An upper semicontinuous decomposition G of an \((n+1)\)-manifold M is said to be a lamination of M provided each element of G is a closed connected n-manifold. The decomposition space associated to such a lamination is always a 1-manifold (possibly with boundary). Furthermore, for each \(g\in G\), the inclusion \(g\subset M\) is a homology equivalence, though not necessarily a homotopy equivalence. This paper adresses the question of a converse to these last assertions. The main results are the following. If \(n+1\leq 3\), M admits some lamination, and N is a locally flat closed n- manifold with the inclusion \(N\subset M\) a homology equivalence, then there is a lamination G of M with \(N\in G\). For \(n+1\geq 5\), the same result holds provided the inclusion \(N\subset M\) is a homotopy equivalence.

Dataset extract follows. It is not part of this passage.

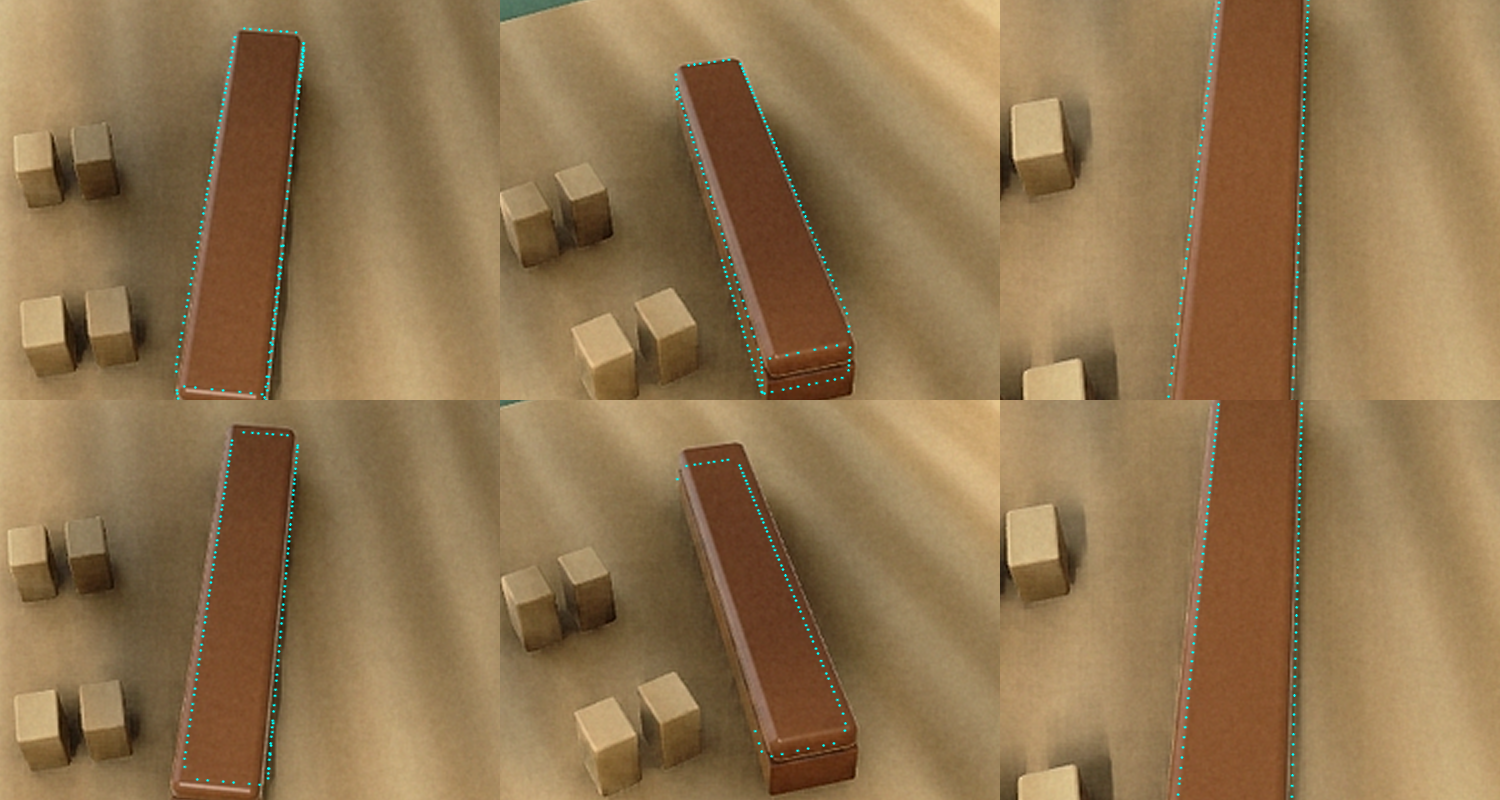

Examples are given that show that in high dimensions the weaker assumption of homology equivalence is not always sufficient. (The latter assumption is combined with a \(''\pi_ 1\)-condition” to provide a necessary and sufficient condition.)
Reviewer: J.Walsh

MSC:

57N15 Topology of the Euclidean \(n\)-space, \(n\)-manifolds (\(4 \leq n \leq \infty\)) (MSC2010)
57N10 Topology of general \(3\)-manifolds (MSC2010)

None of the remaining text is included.